In June of last year, my husband and I celebrated our 5th anniversary. (we have two, but that was our 5th for the church wedding - long story there!)  When we came back, we saw that there was a gym being built in the City I pick him up at from time to time when he comes home from work. It was not too far for us to drive to daily, and the price for a yearly contract wasn't bad. They'd have pool-related sports, a lovely indoor gym with machines, Zumba, Aerobics, Yoga.. you name it. We signed up.

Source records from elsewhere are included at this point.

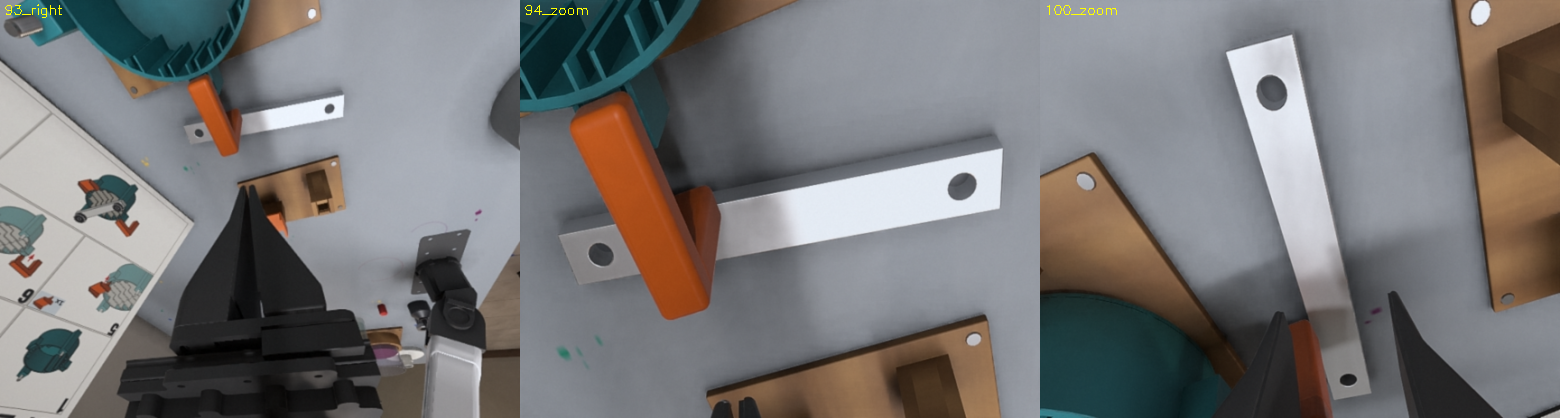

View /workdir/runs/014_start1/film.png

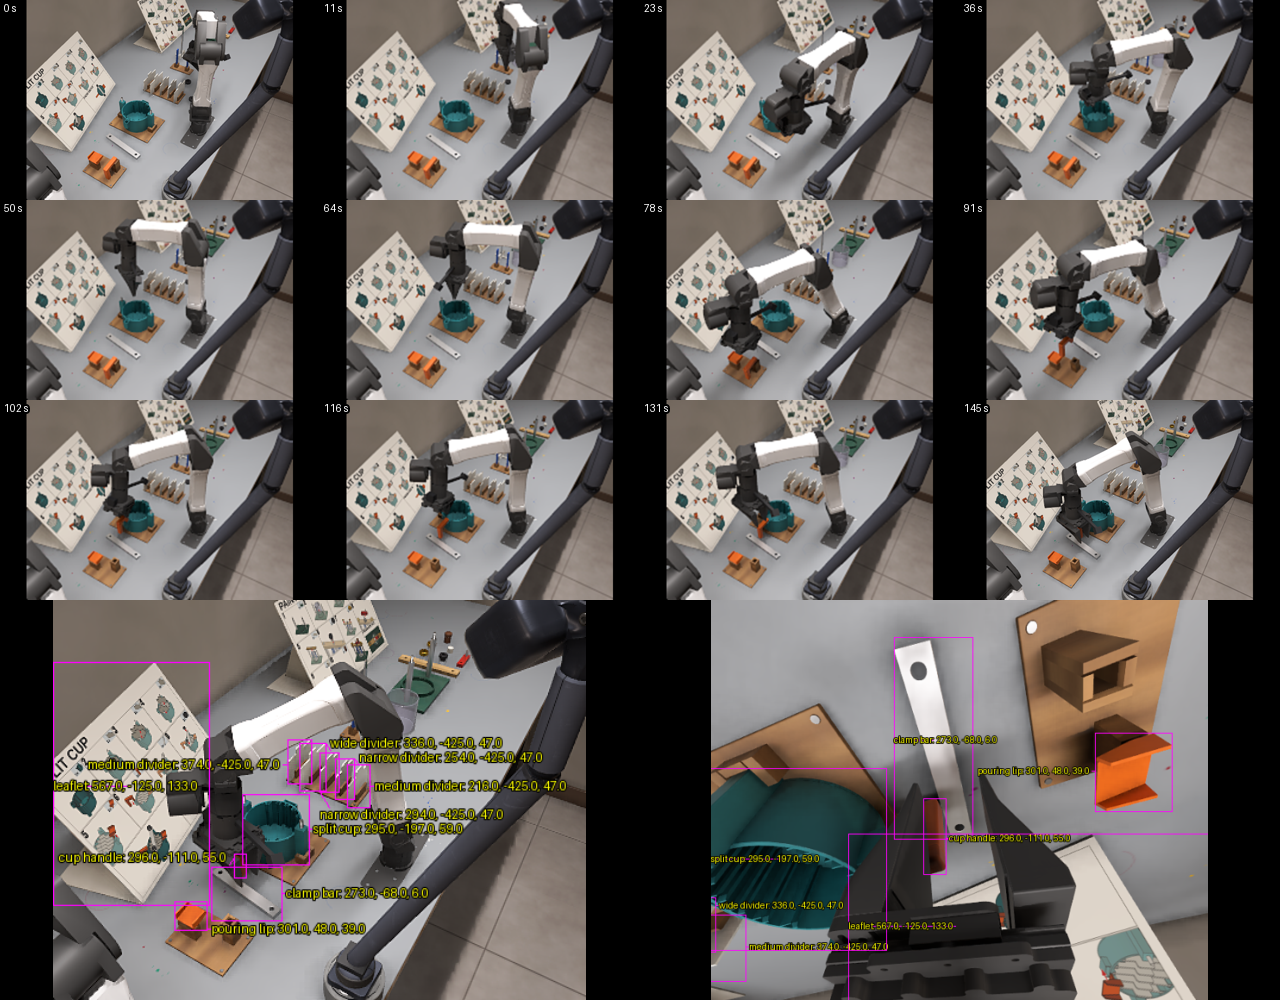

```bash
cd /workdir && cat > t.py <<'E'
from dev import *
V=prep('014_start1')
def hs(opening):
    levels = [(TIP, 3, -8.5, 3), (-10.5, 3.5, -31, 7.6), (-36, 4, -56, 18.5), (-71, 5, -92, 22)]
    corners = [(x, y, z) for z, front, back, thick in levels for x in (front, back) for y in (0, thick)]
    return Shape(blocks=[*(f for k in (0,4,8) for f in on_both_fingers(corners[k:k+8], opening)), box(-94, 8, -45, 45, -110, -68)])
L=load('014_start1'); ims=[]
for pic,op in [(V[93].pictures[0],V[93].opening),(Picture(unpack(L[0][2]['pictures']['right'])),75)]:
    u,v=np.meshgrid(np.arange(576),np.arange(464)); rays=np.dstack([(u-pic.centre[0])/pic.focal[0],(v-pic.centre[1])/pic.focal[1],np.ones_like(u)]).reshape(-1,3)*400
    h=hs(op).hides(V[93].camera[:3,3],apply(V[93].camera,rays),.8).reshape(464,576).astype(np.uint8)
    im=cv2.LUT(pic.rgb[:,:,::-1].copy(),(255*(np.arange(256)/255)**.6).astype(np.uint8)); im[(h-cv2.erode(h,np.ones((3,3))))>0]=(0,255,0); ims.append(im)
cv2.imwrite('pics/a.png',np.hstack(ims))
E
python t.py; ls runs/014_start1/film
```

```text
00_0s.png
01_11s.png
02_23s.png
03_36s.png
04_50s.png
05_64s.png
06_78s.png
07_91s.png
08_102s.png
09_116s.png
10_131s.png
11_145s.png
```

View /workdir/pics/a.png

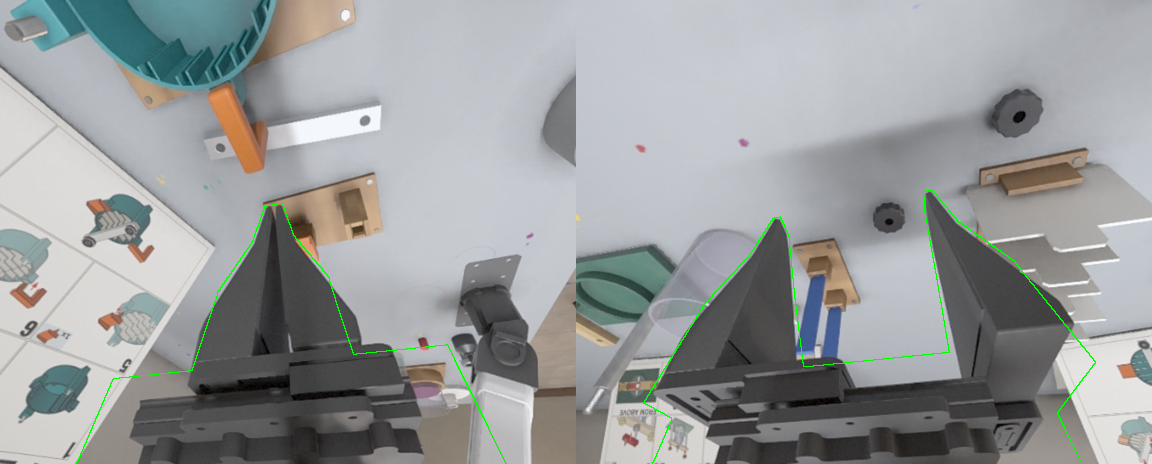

They opened their doors the last weekend of September, and I began going in October 4-5 days a week. I took a break in December when everyone was so sick, and I began back this month, as I got sick and was unable to go in January and February. I'm back to 2-3 times a week, and I've been thoroughly enjoying my yoga classes.  I've not lost any pounds, but I have lost one dress size.

We've changed our diet almost entirely, though my husband is still sneaking around and buying sweets or chips here and there. It's a work in progress!

I hope and pray if you have made the choice for the GAPS diet, or perhaps Paleo/Primal, that your trip to the diet was not as eventful as ours, or as stressful and heart-wrenching. I'm still reading up on the GAPS and Paleo/Primal diet. Next on my list is The Whole 30 Book. A lovely lady gifted me a copy, and I've not had time to read it yet.

This is our story. Your mileage may vary.  What brought you to the GAPS diet?